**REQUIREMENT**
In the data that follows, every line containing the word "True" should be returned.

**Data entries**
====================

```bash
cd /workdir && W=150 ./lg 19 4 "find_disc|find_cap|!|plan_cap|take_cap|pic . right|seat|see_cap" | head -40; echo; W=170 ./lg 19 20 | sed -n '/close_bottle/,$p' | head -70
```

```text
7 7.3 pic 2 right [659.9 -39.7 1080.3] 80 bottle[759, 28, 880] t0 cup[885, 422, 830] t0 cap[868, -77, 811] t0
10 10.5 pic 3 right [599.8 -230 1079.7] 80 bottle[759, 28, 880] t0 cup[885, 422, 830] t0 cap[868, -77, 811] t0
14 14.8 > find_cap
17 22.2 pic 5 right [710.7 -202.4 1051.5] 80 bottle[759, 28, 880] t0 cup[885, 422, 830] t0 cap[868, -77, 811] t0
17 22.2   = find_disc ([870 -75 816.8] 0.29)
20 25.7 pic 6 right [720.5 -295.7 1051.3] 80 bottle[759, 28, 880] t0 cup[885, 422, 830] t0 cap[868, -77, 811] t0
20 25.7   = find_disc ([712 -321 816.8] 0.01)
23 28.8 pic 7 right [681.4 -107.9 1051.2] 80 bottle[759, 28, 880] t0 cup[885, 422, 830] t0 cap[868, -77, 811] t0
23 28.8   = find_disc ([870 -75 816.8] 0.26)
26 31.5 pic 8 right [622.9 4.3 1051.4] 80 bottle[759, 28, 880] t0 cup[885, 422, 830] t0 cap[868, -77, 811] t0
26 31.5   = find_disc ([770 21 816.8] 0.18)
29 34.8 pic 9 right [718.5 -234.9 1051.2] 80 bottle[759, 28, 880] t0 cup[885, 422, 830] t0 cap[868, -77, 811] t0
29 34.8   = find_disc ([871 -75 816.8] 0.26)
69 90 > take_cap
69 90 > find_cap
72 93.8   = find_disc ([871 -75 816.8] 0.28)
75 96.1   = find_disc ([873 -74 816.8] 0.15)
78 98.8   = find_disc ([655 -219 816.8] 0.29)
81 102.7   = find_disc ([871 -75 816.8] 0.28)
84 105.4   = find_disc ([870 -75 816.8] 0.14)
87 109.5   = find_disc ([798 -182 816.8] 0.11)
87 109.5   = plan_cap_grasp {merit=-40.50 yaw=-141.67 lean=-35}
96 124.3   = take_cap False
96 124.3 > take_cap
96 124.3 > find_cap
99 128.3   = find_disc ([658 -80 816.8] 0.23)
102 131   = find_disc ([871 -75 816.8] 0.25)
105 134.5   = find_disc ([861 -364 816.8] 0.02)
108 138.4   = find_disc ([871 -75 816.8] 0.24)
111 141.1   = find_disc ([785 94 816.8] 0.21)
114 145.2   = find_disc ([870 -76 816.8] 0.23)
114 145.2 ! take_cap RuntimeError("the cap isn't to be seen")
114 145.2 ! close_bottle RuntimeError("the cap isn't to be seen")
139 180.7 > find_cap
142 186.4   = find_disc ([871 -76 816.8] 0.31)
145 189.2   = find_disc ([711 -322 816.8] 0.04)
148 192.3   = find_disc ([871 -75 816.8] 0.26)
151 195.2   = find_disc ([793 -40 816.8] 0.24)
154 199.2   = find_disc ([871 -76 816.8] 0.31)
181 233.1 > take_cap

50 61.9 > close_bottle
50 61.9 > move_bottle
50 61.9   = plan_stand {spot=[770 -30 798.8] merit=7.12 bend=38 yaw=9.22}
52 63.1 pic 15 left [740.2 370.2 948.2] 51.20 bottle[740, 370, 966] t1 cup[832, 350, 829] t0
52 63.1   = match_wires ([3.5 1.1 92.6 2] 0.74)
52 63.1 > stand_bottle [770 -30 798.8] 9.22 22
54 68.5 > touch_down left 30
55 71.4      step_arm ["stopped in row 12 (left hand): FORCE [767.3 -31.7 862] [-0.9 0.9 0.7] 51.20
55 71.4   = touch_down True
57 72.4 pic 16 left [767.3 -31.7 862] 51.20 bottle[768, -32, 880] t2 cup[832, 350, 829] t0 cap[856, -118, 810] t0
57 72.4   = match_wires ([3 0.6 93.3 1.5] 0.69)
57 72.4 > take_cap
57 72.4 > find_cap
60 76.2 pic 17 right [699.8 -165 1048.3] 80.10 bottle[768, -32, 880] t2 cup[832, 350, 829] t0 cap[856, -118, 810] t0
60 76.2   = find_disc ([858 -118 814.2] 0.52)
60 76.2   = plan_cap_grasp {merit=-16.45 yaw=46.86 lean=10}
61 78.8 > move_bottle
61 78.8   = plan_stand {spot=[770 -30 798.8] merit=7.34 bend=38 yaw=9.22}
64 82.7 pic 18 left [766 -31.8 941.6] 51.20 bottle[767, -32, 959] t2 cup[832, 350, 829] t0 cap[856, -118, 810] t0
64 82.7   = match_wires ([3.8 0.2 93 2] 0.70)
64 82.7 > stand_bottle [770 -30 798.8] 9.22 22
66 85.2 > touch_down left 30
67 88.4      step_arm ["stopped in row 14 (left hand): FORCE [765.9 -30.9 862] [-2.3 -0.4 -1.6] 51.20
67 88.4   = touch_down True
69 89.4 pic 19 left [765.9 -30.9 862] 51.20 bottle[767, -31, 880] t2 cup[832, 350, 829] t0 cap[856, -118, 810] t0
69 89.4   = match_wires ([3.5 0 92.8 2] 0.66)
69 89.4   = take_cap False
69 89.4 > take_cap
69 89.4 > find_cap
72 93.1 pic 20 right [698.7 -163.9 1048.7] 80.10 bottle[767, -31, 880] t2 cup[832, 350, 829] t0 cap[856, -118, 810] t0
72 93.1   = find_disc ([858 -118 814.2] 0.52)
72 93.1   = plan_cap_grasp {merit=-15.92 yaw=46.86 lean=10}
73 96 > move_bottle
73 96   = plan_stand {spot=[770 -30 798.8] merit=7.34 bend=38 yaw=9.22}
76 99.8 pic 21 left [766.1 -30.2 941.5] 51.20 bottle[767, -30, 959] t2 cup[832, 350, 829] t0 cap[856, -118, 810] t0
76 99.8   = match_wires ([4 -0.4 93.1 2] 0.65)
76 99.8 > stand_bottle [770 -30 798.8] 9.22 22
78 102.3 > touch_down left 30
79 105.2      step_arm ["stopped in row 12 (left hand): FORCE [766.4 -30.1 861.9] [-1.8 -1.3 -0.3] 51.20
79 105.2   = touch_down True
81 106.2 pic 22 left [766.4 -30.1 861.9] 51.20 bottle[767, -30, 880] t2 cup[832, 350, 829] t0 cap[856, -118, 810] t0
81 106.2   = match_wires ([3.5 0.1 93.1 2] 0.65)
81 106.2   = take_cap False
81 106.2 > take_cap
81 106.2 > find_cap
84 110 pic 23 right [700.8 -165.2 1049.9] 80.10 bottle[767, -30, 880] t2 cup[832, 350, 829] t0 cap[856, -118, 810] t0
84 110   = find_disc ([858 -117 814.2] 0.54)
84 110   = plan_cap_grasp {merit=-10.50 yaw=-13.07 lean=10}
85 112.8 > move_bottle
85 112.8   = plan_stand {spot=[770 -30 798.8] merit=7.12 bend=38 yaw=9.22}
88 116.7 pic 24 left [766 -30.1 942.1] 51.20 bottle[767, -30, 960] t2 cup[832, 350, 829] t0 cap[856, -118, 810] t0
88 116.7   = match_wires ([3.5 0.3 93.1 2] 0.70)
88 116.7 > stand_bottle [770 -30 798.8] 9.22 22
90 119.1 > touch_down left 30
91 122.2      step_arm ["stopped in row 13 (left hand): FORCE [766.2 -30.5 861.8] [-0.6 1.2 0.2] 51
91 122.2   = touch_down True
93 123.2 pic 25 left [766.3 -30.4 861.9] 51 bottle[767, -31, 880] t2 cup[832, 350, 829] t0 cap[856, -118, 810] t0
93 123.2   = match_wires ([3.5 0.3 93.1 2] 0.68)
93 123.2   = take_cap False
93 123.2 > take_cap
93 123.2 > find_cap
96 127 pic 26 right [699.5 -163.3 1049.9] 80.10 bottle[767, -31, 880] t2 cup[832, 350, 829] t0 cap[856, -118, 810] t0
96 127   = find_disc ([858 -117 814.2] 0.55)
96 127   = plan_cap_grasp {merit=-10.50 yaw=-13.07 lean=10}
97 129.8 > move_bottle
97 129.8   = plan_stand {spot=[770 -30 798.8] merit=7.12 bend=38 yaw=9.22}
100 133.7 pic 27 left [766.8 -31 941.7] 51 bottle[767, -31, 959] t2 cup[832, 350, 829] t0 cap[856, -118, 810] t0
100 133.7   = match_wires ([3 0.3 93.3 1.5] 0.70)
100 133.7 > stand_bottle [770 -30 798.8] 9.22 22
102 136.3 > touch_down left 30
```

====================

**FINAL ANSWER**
55 71.4   = touch_down True
67 88.4   = touch_down True
79 105.2   = touch_down True
91 122.2   = touch_down True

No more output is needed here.